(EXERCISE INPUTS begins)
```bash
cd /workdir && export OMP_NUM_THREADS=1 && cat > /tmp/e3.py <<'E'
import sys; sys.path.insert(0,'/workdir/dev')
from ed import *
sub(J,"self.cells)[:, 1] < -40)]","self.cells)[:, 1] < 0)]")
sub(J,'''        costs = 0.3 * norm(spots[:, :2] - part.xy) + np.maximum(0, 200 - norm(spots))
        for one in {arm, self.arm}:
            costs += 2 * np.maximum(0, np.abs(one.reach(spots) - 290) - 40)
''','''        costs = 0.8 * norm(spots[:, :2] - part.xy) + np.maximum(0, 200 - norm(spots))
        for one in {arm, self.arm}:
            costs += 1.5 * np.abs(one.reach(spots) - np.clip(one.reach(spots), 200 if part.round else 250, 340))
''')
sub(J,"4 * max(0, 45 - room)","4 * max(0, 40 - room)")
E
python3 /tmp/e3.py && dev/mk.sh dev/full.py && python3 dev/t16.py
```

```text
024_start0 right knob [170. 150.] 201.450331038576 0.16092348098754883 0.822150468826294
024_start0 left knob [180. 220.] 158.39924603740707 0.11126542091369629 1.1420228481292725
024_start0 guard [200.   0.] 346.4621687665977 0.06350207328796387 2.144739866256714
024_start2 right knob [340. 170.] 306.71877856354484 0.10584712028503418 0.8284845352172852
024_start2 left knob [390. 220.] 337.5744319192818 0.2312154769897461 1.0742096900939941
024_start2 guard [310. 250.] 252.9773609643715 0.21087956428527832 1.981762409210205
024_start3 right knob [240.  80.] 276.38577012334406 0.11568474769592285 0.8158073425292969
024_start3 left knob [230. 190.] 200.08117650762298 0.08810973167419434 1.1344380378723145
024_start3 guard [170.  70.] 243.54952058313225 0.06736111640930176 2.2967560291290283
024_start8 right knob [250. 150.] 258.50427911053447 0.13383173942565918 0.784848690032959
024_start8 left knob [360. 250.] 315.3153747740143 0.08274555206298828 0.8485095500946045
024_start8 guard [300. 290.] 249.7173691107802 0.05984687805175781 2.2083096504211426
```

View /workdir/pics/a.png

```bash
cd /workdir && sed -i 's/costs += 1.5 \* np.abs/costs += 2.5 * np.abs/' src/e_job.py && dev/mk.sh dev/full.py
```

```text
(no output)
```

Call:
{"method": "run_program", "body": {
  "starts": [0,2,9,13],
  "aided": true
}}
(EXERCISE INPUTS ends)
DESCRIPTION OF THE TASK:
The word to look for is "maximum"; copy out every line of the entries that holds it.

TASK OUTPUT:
sub(J,'''        costs = 0.3 * norm(spots[:, :2] - part.xy) + np.maximum(0, 200 - norm(spots))
            costs += 2 * np.maximum(0, np.abs(one.reach(spots) - 290) - 40)
''','''        costs = 0.8 * norm(spots[:, :2] - part.xy) + np.maximum(0, 200 - norm(spots))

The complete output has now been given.